Hamas Doesn’t Represent Palestinians — The Great Responsibility Laundering
There is a peculiar rule governing the Israeli-Palestinian conflict. Nobody wrote it down. Nobody voted on it. Yet journalists, activists, diplomats, academics, and social media commentators appear to know it by heart.
When Israelis do something, Israel did it.
When Palestinians do something, we are immediately informed that Palestinians had nothing to do with it.
The Israeli side, apparently, enjoys collective responsibility down to the molecular level. Every Israeli action is treated as a reflection of the entire nation, its culture and its values. Meanwhile, Palestinians are granted a remarkable exemption from this principle. Their actions are forever attributed to some separate entity, some faction, some organization, some group that represents nobody in particular.
An Israeli military operation becomes “Israel attacks Gaza.”
A terrorist attack becomes “Hamas attacks Israel.”
One side is a nation. The other side is an unfortunate bystander to its own politics.

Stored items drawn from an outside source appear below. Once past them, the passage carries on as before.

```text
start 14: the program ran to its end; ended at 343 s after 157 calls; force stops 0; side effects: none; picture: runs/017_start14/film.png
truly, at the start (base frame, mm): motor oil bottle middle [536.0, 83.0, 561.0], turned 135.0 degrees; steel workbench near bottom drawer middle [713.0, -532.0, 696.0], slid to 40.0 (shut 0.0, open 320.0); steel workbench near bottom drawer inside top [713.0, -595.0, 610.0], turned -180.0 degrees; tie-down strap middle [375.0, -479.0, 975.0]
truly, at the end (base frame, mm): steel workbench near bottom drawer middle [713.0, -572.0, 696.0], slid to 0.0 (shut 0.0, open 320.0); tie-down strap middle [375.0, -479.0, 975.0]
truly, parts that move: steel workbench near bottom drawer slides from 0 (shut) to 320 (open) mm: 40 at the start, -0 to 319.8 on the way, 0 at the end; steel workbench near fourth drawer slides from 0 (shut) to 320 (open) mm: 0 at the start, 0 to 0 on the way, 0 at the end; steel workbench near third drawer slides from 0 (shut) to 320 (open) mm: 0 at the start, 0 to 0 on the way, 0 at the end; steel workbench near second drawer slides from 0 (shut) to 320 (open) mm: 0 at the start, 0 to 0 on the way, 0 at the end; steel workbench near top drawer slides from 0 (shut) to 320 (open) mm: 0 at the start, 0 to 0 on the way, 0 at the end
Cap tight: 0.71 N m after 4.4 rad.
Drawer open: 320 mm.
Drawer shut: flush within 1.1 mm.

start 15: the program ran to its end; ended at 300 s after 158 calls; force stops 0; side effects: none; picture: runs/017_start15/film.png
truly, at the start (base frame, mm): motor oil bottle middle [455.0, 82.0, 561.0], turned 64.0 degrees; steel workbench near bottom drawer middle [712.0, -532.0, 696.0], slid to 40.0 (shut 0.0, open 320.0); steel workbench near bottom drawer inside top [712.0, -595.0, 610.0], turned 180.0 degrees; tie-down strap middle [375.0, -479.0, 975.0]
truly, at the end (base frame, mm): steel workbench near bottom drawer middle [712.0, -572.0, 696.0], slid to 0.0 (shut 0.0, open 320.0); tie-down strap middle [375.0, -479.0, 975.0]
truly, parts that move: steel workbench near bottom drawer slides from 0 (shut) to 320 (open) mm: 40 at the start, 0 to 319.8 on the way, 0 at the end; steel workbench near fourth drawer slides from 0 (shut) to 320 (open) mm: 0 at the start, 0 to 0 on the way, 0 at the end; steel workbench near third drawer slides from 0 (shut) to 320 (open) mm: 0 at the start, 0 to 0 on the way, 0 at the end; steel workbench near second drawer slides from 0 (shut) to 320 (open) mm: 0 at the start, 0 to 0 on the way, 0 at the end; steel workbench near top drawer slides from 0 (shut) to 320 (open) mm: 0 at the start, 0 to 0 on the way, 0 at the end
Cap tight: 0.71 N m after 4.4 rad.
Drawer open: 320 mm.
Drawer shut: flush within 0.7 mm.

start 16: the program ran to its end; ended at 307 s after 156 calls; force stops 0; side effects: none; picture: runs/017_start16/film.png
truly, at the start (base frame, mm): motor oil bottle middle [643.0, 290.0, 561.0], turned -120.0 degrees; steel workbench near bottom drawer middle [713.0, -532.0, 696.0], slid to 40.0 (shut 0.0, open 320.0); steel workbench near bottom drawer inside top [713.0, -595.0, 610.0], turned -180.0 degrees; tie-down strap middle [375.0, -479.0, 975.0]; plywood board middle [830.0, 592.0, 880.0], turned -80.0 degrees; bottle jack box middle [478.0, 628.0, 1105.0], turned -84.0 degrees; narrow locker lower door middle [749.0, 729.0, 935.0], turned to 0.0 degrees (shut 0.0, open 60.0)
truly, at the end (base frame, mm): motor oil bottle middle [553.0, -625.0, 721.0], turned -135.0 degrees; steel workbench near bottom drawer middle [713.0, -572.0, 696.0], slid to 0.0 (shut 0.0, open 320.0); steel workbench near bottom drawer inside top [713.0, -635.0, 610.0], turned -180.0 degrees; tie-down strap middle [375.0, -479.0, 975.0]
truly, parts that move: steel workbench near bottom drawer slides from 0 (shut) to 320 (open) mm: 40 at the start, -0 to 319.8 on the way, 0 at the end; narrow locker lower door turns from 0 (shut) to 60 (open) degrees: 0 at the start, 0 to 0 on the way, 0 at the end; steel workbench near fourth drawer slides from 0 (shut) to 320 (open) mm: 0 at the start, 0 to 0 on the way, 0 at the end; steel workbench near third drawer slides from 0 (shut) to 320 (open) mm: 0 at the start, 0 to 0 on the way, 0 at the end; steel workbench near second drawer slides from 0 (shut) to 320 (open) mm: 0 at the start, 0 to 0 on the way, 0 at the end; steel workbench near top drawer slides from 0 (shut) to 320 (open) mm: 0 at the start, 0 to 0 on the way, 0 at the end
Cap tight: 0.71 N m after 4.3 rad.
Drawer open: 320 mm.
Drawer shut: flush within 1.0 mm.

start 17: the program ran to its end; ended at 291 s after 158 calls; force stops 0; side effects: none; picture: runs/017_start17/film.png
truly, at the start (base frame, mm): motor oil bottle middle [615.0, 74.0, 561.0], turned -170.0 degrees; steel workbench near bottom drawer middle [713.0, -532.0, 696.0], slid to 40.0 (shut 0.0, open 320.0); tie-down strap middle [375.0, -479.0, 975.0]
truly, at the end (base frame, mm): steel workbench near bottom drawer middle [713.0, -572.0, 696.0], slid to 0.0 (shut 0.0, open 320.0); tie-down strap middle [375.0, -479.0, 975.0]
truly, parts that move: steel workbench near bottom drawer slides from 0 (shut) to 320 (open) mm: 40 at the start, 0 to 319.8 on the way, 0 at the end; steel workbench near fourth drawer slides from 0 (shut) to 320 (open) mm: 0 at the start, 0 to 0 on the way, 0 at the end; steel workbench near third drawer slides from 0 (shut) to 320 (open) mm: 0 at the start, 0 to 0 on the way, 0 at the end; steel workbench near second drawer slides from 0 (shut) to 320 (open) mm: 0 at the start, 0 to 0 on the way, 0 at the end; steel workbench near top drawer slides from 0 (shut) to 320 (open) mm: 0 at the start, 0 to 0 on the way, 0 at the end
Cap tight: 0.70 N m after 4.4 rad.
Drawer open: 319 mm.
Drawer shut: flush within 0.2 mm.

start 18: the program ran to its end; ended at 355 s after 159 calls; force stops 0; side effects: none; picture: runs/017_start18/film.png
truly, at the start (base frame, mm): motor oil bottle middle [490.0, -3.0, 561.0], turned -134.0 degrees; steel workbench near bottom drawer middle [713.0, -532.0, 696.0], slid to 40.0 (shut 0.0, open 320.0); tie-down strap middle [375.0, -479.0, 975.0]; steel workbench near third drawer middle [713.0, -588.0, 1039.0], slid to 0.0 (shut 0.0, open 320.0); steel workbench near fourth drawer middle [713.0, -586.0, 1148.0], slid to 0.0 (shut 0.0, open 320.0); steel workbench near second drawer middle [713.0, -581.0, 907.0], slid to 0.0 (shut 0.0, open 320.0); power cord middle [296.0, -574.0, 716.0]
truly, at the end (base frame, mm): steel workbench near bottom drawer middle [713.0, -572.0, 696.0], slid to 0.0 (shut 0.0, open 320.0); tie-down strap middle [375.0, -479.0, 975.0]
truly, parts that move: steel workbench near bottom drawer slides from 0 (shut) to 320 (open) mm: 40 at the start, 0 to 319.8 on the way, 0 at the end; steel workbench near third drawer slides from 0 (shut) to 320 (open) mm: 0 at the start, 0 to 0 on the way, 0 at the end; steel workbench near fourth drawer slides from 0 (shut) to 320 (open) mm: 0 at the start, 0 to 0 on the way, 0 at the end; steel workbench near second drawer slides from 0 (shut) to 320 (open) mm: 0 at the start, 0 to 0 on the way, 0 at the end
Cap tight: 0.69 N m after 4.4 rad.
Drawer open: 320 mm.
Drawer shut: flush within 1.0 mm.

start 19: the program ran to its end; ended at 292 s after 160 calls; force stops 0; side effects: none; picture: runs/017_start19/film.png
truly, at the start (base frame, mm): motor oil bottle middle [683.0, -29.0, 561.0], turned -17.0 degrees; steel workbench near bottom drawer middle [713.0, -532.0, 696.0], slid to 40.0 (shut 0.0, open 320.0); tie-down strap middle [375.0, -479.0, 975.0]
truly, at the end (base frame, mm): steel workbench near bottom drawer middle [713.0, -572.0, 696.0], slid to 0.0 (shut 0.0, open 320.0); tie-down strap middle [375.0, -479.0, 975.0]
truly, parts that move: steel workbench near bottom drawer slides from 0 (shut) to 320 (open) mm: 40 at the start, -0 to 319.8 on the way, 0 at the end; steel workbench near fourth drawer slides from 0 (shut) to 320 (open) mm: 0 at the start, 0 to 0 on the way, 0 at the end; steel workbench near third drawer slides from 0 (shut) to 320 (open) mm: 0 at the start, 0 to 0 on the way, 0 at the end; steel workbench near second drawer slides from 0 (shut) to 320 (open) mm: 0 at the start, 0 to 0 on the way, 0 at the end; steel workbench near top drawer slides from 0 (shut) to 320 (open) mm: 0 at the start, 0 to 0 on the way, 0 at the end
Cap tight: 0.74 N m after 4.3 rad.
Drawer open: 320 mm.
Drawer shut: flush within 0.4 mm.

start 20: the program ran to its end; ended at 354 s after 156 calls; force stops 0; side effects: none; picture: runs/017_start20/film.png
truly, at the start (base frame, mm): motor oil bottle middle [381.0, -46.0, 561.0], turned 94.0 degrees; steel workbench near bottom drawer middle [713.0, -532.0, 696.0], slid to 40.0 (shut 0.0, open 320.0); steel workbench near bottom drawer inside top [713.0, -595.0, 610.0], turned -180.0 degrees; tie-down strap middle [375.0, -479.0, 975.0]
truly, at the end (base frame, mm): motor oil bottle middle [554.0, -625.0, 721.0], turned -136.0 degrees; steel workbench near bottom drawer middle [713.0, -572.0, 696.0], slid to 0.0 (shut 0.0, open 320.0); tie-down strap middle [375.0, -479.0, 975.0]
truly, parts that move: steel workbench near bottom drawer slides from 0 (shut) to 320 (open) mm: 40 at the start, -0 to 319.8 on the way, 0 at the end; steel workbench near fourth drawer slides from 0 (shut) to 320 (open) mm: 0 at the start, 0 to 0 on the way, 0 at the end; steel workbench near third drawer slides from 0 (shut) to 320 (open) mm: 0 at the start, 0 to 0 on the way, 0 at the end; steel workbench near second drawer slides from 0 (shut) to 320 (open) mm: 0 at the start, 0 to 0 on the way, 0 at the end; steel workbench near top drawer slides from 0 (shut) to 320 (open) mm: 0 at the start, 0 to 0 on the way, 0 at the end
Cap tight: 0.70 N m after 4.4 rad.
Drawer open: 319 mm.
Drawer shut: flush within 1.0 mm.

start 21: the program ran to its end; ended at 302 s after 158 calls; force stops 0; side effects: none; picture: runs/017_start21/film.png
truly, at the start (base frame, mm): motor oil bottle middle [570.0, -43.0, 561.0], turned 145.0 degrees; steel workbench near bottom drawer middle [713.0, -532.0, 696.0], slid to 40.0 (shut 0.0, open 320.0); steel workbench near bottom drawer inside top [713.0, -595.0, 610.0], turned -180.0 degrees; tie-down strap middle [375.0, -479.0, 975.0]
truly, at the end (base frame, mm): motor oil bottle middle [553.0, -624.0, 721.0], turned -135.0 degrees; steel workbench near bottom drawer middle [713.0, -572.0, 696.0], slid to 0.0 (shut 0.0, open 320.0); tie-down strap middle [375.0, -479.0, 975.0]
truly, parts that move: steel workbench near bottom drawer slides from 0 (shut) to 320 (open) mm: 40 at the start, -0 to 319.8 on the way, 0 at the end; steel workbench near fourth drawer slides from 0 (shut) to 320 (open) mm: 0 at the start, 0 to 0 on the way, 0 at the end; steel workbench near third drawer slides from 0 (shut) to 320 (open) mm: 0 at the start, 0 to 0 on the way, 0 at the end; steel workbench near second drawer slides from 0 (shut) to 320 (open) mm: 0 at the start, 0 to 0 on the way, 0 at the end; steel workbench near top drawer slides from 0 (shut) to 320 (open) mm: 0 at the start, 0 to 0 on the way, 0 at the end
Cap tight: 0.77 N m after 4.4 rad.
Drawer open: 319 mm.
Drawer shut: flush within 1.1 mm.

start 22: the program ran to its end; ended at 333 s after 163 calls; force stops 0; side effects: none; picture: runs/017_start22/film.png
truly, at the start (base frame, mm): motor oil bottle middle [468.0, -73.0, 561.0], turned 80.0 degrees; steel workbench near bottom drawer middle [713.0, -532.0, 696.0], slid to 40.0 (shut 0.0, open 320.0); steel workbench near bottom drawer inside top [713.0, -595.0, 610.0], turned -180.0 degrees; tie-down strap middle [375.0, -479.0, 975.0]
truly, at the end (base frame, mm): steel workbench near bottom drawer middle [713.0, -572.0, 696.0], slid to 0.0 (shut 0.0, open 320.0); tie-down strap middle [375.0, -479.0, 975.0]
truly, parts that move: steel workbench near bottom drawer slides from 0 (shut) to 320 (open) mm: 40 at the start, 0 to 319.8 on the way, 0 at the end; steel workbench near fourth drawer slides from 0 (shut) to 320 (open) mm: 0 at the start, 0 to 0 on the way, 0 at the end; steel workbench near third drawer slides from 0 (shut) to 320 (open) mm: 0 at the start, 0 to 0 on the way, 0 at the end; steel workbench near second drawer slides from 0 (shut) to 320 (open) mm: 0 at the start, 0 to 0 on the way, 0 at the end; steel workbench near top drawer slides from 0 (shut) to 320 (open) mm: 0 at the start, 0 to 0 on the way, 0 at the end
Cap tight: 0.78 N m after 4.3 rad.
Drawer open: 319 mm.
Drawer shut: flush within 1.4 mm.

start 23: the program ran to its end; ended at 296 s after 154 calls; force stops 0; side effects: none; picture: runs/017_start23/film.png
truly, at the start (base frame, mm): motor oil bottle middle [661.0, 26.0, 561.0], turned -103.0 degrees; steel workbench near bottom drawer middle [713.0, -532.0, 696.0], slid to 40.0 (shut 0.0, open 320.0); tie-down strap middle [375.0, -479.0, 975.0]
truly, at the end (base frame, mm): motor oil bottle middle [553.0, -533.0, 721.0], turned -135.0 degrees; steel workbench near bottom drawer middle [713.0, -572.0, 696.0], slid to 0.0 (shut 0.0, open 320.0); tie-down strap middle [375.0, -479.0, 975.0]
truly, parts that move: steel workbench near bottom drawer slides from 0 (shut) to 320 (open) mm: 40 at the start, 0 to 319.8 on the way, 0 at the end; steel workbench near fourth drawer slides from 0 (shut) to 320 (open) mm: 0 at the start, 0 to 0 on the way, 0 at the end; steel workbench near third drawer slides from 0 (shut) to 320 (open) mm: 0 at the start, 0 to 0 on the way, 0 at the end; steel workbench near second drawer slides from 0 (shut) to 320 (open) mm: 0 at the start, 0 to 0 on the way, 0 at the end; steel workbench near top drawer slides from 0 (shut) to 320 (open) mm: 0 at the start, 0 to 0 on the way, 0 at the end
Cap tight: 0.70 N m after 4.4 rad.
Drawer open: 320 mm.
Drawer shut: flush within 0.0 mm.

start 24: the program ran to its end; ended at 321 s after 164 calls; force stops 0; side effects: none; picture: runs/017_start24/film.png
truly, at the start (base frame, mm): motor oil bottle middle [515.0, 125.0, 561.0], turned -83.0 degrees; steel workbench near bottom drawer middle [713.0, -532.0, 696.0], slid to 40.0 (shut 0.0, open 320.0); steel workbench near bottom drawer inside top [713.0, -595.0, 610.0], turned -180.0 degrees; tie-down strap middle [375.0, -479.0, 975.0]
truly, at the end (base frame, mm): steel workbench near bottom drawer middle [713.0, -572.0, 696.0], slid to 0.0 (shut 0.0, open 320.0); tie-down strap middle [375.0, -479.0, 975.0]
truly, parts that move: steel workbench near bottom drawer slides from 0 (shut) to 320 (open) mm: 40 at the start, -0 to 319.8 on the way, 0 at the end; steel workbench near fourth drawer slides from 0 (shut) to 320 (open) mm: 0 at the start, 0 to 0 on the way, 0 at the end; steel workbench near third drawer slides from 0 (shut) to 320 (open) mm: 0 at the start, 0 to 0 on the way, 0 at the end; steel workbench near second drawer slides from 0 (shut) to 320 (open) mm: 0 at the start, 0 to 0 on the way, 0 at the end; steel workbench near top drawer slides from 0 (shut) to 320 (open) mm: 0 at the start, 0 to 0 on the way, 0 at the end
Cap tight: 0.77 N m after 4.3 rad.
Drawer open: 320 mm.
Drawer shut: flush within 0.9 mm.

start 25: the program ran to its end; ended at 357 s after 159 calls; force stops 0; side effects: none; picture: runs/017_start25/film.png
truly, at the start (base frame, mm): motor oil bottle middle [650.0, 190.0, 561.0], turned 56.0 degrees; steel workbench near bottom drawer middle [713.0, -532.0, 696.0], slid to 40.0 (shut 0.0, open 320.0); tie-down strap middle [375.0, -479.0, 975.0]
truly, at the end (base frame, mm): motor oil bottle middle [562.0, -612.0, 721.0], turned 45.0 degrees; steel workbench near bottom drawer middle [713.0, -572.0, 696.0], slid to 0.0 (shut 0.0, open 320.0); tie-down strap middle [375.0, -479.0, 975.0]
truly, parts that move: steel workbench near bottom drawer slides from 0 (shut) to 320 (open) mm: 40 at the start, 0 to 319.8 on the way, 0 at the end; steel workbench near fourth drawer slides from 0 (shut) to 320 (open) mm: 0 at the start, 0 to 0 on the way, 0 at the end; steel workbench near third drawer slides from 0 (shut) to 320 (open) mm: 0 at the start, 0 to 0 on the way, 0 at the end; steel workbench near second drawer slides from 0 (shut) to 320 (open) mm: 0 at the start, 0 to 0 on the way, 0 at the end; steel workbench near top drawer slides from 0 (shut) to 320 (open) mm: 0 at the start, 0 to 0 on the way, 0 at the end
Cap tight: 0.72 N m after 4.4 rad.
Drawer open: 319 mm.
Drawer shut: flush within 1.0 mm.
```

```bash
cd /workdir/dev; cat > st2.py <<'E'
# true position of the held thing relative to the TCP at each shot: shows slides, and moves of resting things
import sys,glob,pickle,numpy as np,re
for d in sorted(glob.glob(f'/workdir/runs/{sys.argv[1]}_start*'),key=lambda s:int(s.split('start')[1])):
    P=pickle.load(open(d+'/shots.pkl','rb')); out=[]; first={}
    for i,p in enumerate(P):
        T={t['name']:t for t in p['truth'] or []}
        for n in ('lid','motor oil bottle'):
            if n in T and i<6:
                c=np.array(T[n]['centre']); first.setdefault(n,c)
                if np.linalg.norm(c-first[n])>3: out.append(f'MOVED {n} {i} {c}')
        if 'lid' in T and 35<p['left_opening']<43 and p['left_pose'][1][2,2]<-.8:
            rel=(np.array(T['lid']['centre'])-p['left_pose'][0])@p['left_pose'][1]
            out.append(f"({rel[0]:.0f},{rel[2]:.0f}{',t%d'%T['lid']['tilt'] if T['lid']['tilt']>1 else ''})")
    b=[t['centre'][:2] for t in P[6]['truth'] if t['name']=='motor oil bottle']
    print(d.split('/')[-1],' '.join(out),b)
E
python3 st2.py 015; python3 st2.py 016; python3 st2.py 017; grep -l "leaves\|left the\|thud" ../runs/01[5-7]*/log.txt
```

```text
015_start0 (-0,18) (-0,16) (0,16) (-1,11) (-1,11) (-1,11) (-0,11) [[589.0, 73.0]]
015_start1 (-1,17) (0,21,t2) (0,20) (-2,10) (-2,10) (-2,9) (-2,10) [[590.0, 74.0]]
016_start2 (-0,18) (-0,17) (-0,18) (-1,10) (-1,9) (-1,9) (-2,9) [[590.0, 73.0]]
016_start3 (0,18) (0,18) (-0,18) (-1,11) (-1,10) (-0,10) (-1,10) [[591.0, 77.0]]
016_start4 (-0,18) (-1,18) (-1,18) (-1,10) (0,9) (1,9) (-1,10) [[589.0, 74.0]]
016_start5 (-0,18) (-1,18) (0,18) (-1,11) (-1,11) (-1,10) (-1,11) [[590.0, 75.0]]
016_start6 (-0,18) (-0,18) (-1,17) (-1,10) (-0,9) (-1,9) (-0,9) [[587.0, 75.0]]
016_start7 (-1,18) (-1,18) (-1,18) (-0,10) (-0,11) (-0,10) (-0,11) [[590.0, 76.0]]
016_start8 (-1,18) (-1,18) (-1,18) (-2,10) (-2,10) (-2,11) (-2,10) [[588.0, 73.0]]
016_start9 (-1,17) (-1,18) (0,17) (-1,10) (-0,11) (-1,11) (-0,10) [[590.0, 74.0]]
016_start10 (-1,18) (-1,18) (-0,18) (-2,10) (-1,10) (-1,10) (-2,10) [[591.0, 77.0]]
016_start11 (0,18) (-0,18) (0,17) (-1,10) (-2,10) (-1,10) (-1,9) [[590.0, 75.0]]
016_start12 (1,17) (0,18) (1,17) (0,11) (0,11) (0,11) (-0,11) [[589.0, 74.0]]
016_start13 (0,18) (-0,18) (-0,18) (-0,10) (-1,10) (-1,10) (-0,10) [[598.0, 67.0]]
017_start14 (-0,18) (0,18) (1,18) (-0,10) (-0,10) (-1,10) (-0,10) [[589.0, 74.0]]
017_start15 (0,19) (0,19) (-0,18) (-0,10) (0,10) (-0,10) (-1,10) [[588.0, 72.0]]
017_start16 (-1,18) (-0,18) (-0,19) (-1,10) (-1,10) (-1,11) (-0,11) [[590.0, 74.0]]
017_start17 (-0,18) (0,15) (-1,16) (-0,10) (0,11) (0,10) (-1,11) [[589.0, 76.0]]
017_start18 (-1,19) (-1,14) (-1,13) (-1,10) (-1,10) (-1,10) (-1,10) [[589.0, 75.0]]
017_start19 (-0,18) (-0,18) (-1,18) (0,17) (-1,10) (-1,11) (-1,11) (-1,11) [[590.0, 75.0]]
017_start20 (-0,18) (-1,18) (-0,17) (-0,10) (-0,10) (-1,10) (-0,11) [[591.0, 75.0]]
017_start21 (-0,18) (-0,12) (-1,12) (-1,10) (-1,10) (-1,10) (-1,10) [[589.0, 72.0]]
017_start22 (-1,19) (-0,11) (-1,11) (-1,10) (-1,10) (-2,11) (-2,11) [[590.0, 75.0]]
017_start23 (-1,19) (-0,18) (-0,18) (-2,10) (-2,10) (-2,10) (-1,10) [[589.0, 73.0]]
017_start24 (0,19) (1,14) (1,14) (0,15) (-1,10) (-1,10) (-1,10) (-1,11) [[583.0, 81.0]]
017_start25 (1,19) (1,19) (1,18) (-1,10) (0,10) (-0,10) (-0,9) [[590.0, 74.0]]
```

This peculiar asymmetry has become one of the most successful public relations operations of modern times. It has managed to convince much of the world that Israelis possess agency while Palestinians merely possess circumstances.
Thousands of terrorists crossed into Israel. They murdered families, raped women, kidnapped civilians, and committed atrocities so barbaric that some of the footage looked less like a modern war and more like a medieval invasion accidentally uploaded to Telegram. The response from much of the international commentariat was fascinating. We were informed that Hamas does not represent the Palestinians.
Now, of course, it is true that not every Palestinian supports Hamas. It would dishonest to claim otherwise. Just as it would be absurd to judge every Israeli........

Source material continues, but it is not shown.